Ankara Cumhuriyet Başsavcılığı, 2014'teki "Kobani eylemleriyle" ilgili olarak Ankara merkezli 7 ilde başlatılan operasyonda 82 kişi hakkında gözaltı kararı çıkardı. Bu kişiler arasında HDP'nin eski milletvekilleri, Merkez Yürütme Kurulu üyeleri ve belediye başkanları da var.

Bu operasyonların, kamuoyu yoklamalarına göre iktidarın azınlığa düştüğü, hiç bir şekilde seçimle iktidarı tekrar ele geçirme olasılığının olmadığı döneme denk geliyor olması düşündürücüdür.

Kobani deyince, orada insanların kafasını kesen IŞİD aklımıza geliyor, AKP iktidarı eylül ayı içerisinde IŞİD’in Kobani’yi ele geçireceği beklentisi içine girmişti. PKK'nın Suriye kolu ve ABD’nin önemli desteğiyle IŞİD bölgeden çıkarılmıştı. Fakat Kobani olaylarının Türkiye’ye yansıması kanlı olmuş. 6-8 Ekim 2014 arası gösterilerde insanlar ölmüş, öldürülmüş pek çok işyeri yağmalanmıştı.

6 yıl önce bu kişiler yargılanmıştı. Bu gün tekrar gündeme getirilmesi sadece siyasi bir operasyon olarak algılanıyor. Bu konuda AKP içerinden çıkan Gelecek Partisi Sözcüsü Selim Temurci’nin, HDP’ye yönelik operasyonla ilgili söylemleri dikkate değer: “Terör hepimizin kırmızı çizgisidir. ... Ancak siyasi rakiplerimizi terörize ederek ve yargıyı buna alet ederek daha demokratik bir Türkiye’ye ulaşamayız...Öcalan’ın mektubundan medet umanların, terör örgütü lideri, Öcalan’ın kardeşini devletin televizyonuna çıkaranların hesap vermediği bir Türkiye’de bu operasyonun haklılığına nasıl inanalım? Soruyoruz? HDP yerel seçimlerde Cumhur İttifakında yer alsaydı, bugün bu gözaltılar olur muydu? Savcılık derhal bu gözaltılarla ilgili elindeki yeni bulguları kamuoyuyla paylaşmalıdır.”

Gelecek seçimlerde Cumhur İttifakı ile çoğunluğu elde edemeyen iktidar, şark kurnazlığı ile bu operasyonla, bir taşla iki kuş vurma hesabında. Millet İttifakını bölme birbirine düşürme ve zayıflatma odaklı siyasi oyunlar.

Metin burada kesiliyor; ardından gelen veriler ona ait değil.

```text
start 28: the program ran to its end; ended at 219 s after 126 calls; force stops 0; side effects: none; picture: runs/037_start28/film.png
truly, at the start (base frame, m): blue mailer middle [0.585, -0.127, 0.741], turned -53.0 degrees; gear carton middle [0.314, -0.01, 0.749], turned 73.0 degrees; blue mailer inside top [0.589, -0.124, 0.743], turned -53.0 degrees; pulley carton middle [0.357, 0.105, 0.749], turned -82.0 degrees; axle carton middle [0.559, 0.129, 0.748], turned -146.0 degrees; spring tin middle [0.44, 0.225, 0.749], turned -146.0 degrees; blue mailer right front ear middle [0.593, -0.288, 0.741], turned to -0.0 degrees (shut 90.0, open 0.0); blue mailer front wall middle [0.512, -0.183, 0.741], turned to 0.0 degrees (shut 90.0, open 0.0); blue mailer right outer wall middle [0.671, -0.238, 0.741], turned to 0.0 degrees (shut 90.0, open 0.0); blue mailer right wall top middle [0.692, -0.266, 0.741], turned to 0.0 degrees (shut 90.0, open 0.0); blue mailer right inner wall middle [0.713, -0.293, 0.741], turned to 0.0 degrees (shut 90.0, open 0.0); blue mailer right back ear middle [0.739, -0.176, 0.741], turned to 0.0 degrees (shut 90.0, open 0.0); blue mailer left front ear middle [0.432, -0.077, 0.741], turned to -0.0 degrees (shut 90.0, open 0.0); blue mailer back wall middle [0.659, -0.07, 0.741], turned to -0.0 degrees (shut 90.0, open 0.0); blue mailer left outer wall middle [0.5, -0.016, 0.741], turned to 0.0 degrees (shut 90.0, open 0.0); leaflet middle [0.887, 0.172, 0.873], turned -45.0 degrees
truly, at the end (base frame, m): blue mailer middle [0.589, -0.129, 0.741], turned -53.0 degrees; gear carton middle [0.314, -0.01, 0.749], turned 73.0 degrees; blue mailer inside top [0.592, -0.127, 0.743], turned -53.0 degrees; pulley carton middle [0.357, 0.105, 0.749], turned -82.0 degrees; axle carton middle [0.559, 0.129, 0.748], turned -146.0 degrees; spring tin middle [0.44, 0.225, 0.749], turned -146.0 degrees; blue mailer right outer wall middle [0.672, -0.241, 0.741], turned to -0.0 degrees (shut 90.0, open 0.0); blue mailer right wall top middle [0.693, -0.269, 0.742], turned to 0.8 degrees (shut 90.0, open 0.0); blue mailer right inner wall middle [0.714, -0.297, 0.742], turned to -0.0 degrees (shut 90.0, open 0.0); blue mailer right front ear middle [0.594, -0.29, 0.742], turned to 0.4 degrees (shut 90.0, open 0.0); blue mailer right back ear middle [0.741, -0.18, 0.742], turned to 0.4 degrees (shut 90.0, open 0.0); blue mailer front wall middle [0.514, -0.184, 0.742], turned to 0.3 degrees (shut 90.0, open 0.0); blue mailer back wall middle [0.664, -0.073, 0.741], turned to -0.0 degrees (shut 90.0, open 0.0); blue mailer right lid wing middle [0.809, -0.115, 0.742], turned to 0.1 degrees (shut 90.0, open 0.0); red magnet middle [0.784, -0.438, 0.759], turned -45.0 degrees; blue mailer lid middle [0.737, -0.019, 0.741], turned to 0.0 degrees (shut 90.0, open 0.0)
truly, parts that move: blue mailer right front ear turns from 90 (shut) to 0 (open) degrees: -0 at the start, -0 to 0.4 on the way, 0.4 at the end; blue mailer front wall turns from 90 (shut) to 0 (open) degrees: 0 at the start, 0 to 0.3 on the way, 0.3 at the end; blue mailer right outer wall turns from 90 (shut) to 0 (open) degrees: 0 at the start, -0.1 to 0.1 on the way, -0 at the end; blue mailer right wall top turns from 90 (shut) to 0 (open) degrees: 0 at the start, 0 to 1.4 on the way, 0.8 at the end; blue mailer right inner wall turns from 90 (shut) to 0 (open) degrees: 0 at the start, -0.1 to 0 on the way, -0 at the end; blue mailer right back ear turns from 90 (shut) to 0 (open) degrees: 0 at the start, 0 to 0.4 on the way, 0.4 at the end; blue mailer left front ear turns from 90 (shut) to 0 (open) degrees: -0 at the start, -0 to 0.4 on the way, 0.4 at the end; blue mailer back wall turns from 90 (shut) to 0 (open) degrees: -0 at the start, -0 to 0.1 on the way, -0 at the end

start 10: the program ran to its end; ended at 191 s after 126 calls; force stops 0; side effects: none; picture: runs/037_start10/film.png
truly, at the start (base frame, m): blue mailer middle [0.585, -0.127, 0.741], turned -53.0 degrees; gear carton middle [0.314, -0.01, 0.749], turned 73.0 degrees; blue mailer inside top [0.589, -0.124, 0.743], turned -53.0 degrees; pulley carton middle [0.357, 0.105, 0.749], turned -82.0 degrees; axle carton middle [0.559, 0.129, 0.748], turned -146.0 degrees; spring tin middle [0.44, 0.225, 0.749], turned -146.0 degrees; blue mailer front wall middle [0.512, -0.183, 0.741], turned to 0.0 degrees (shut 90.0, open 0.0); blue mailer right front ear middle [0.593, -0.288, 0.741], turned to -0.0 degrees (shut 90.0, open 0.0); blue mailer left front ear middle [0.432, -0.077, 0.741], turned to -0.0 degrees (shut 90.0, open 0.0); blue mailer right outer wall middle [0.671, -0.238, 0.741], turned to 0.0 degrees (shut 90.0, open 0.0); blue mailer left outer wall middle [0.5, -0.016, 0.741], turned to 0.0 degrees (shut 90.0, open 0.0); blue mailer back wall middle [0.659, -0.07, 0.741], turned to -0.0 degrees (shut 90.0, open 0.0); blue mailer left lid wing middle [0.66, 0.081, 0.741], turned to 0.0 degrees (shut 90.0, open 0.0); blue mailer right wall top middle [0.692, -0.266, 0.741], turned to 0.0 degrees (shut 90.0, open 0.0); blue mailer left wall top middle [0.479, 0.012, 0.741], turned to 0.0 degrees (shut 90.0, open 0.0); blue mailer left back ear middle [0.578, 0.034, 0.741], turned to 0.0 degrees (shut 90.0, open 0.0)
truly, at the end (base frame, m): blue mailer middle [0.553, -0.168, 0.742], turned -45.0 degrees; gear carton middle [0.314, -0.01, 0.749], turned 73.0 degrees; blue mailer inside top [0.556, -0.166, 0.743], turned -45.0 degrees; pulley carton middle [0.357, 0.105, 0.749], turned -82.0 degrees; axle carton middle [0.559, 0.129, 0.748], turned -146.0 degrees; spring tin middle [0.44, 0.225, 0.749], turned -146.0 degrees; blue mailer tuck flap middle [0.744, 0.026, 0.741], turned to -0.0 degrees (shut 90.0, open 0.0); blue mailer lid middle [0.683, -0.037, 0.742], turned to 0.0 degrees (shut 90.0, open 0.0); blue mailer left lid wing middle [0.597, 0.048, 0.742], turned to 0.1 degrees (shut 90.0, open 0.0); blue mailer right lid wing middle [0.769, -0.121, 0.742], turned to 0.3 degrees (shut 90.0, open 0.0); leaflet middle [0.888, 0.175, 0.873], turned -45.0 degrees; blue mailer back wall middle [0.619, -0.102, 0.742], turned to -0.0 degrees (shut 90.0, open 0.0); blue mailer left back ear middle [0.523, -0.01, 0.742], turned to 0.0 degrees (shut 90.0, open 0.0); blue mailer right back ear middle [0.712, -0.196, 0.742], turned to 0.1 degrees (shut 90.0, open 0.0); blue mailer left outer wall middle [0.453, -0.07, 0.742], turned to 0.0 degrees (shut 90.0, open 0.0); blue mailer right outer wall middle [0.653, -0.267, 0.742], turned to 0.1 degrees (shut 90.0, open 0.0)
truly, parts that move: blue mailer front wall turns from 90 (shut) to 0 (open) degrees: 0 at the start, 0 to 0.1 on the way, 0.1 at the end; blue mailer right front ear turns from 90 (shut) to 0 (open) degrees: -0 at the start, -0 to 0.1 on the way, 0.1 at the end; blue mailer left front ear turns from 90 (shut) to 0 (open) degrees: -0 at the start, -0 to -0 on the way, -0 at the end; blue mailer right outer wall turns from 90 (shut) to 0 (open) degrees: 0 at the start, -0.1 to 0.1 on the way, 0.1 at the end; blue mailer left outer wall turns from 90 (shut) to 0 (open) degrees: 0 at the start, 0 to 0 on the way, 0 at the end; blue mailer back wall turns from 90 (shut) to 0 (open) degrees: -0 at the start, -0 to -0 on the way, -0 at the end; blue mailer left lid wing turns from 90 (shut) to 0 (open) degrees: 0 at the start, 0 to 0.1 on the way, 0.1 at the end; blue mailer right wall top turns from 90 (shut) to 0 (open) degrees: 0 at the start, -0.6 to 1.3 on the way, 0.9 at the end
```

HDP'den bir “Kobani canavarı” yaratarak Millet İttifakı'ndan, dısarıdan destekle de olsa uzak dur deniyor. Diğer yandan İyi Parti’ye “Yuvaya dön” çağrısı sonuçsuz kalınca, HDP'nin dışarıdan desteklediği bir oluşum içinde var olma anlayışına odaklı bir operasyon.

HDP yasalar çerçevesinde kurulmuş bir parti. HDP'yi meclise sokmamak için %10 seçim barajı tutmadı. Bu operasyonla HDP'ye siyaset yapma olanağı ortadan kaldırılmak isteniyor. Milletvekilleri tasfiye ediliyor, kazanılmış belediyelere kayyım atanıyor. Düdüklü tencerenin bir hava alma supabı vardır. Orayı da kapatırsanız ötesini düşünün artık. Bu devinim PKK'ya gün doğurur, şiddet yeniden doruğa çıkar. Buradan nereye varılmak istendiği düşündürücüdür.

İstanbul Belediye Başkanlığı seçimlerinde gördük. Ayakta kalabilmek için her yolu meşru gören iktidar, bu projesinden de olumlu sonuç alamayacak. Başarının anahtarı, daha çok demokrasi, daha çok demokratikleşmedir. Kendi dışındakilerin demokratik istemlerine saygı göstermektir.

Bu operasyon Kürt seçmeni Millet İttifakı'nın dışına itmeyecek, aksine daha sıkı sarılmasını sağlayacaktır. Tıpkı İstanbul seçimlerinde, daha fazla baskının, daha fazla tepki doğurduğu gibi.